Or the urgency that beat a heavy rhythm within me, matching the distant cry of sirens.
For what needed to be the final time, I took particle form. I dragged my ass above the ocean of heads that seemed to multiply every time one of ours took someone down and aimed for the shrine. After a dead end that had me swearing, I finally found the right turn in this bloody maze, but a gut-wrenching scream cut me off before I could cross the threshold.
I reeled my atoms around.
Fuck.
A vamp was sucking on Ioan’s neck, the demon’s body immobile under the thick layer of magic the witch standing beside them kept pumping out. I surged forward. Ioan’s flickering, fading energy unlocked reserves within me I didn’t even know I had.
Swifter than before, I slammed my body together and knocked the vamp off my fellow demon while at the same time catching the witch in the face with a concentrated burst of blue fire. Her gut-churning scream would have been the kind to give me nightmares—if she hadn’t deserved every damn shred of agony.
As the first hint of her impending death prickled my senses, I threw a wall of impenetrable blue around me in a circle and knelt beside Ioan.
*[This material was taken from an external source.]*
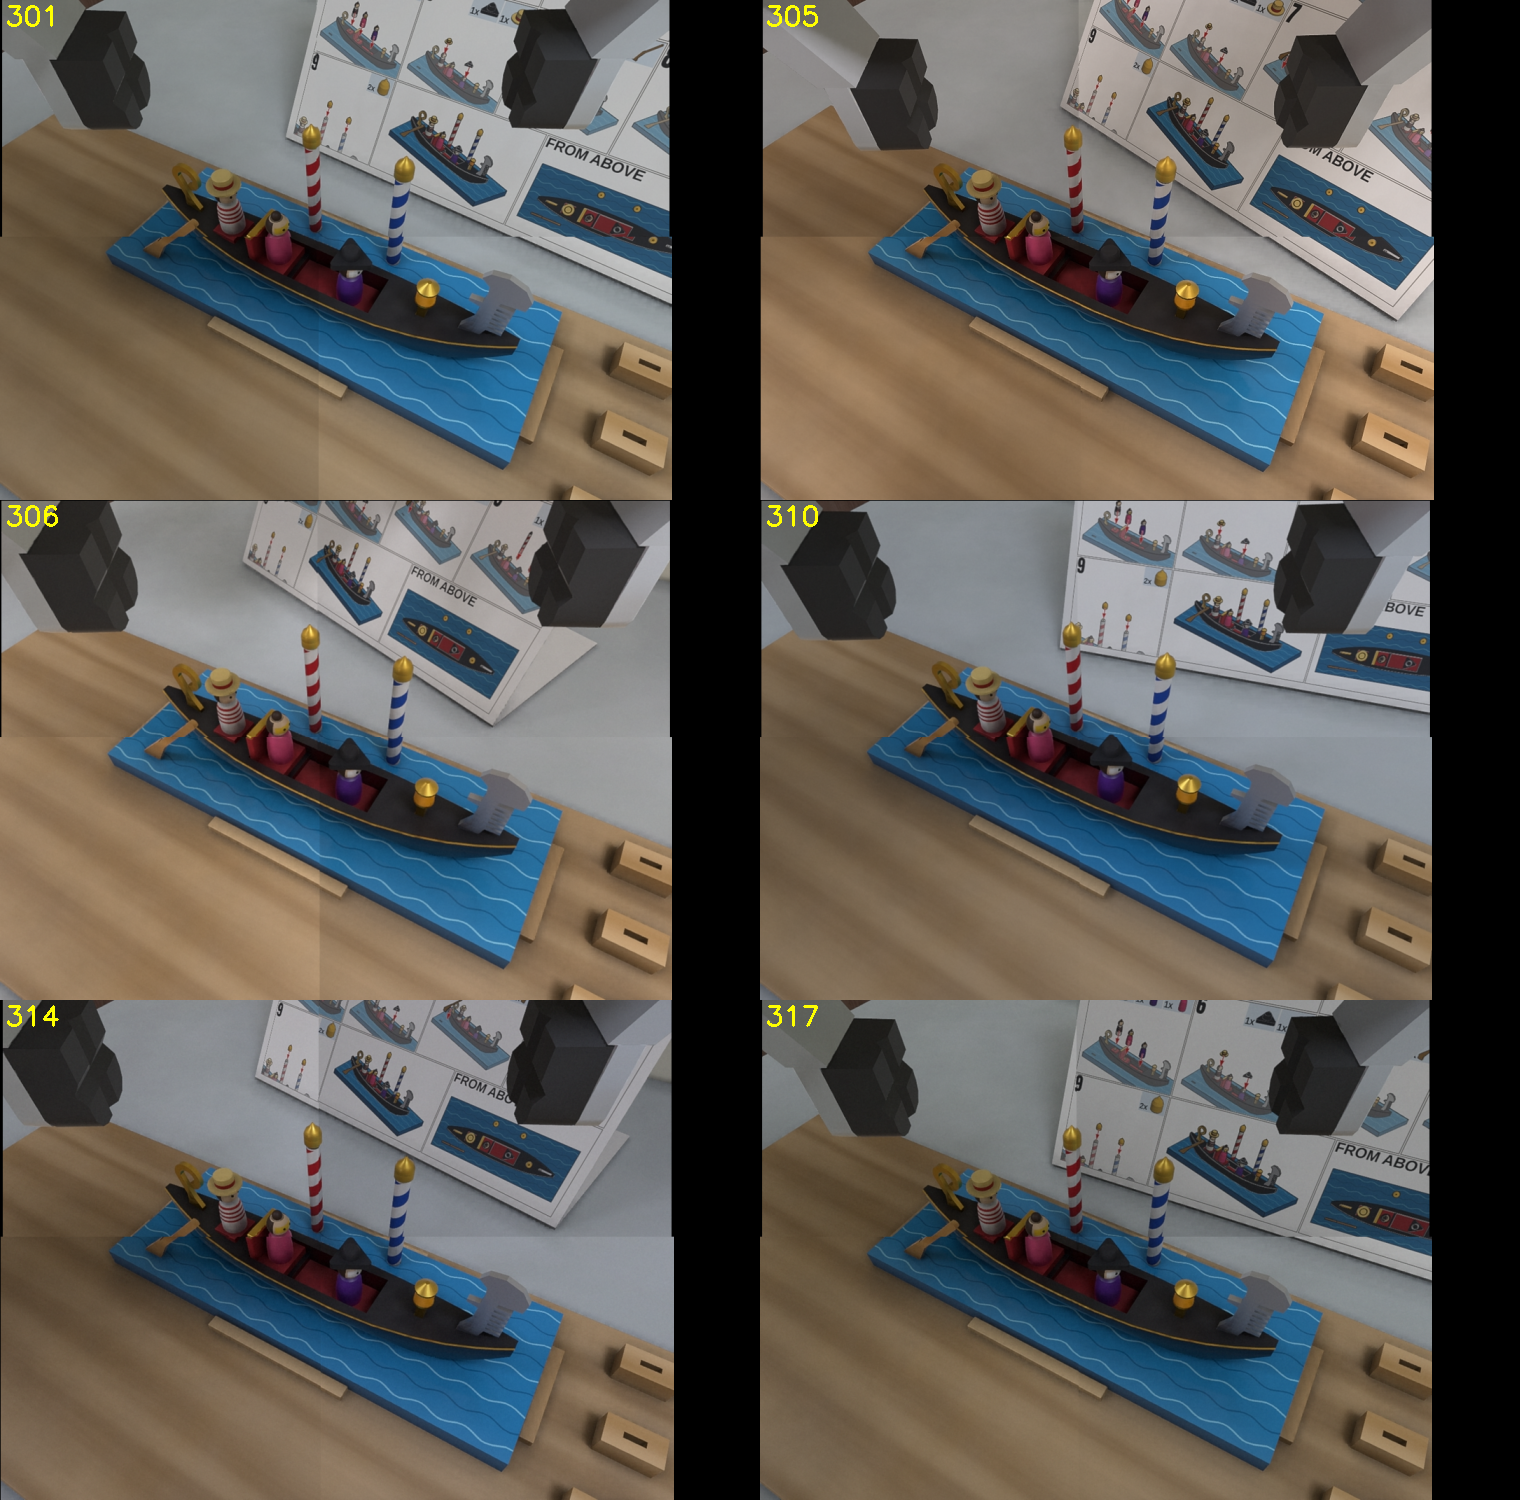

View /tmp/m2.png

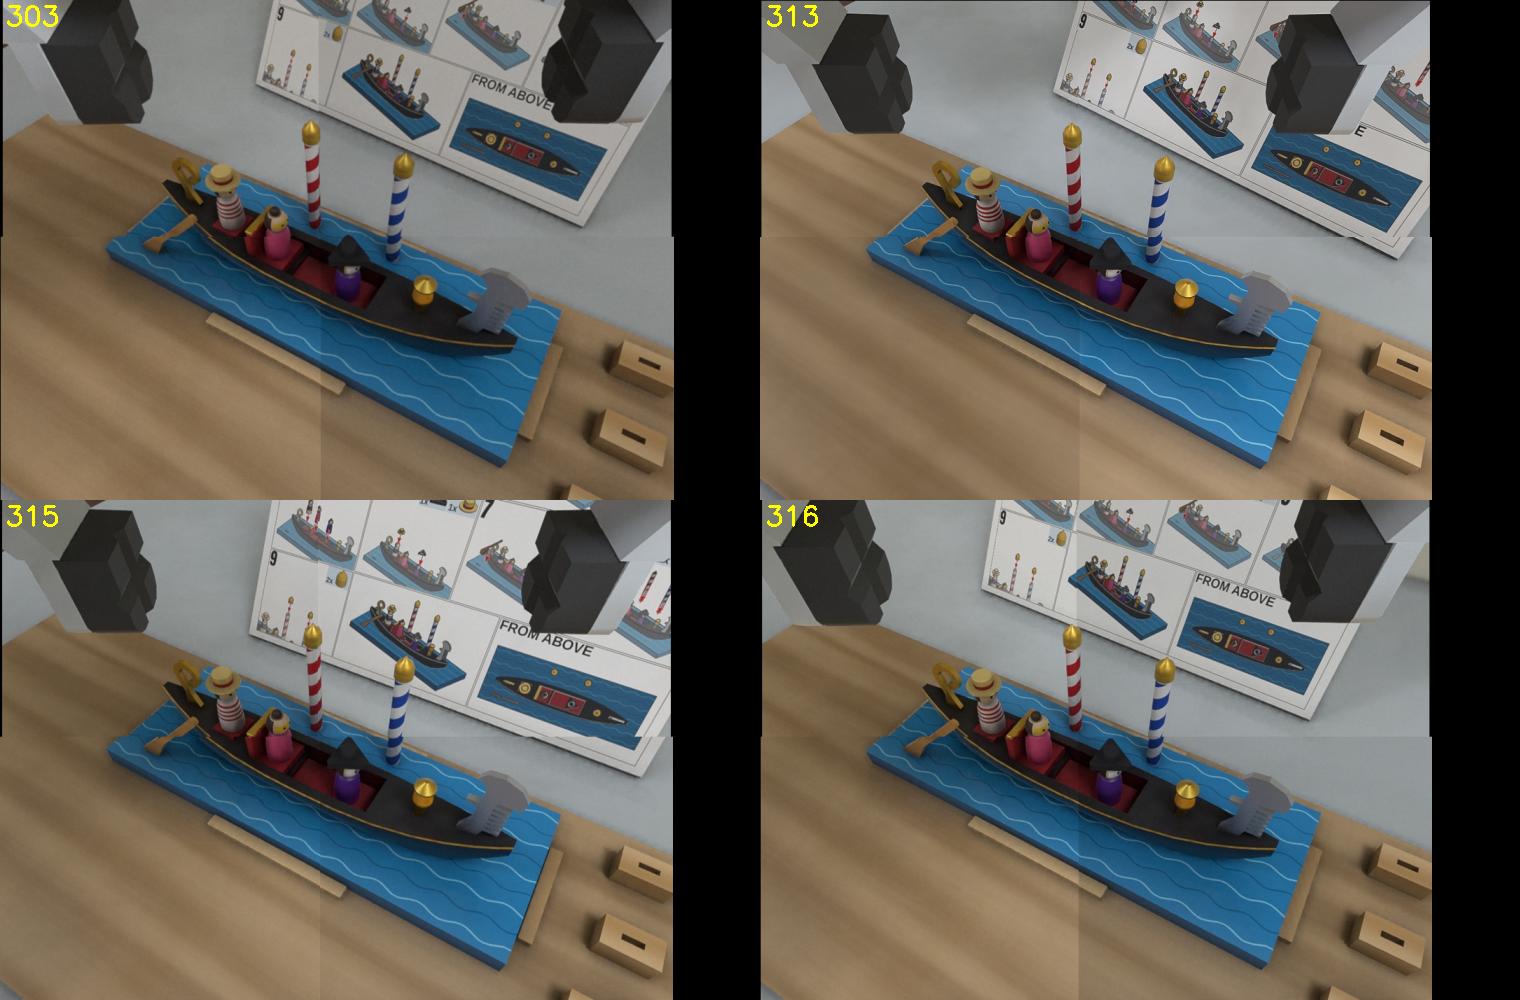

My energy extended a phantom hand to the demon just as I pressed my corporeal one to the side of his ravaged neck. Warm blood flooded my skin.
Shit. There was no way he could heal this in time, not unless…
Ignoring how every pump of his heart sent a new wave of blood spilling onto my hand, I extended that thread of energy farther—guided it until it not only touched Ioan’s, but seeped into it.
“Take it,” I urged.
He shot me a wide-eyed look that temporarily overpowered the daze.
“We’re not compatible, Ioan.”
We weren’t prospective mates. And I hadn’t truly heard stories of demons lending power in such a way. I needed to touch on the subject with someone as soon as we got out of this shithole, but right now, I had to trust my gut.
Ioan taking some of my energy was the only way he’d push through this.
“Do it,” I commanded. “Just accept what I’m giving.”
He did.
Ioan opened up, and my energy flowed into him, a measured amount that wouldn’t leave me too badly weakened but delivered a kick to his system. The gushing blood against my hand slowed, then stopped right as I reeled back my power. Ioan breathed heavily, tears trickling from the corners of his eyes.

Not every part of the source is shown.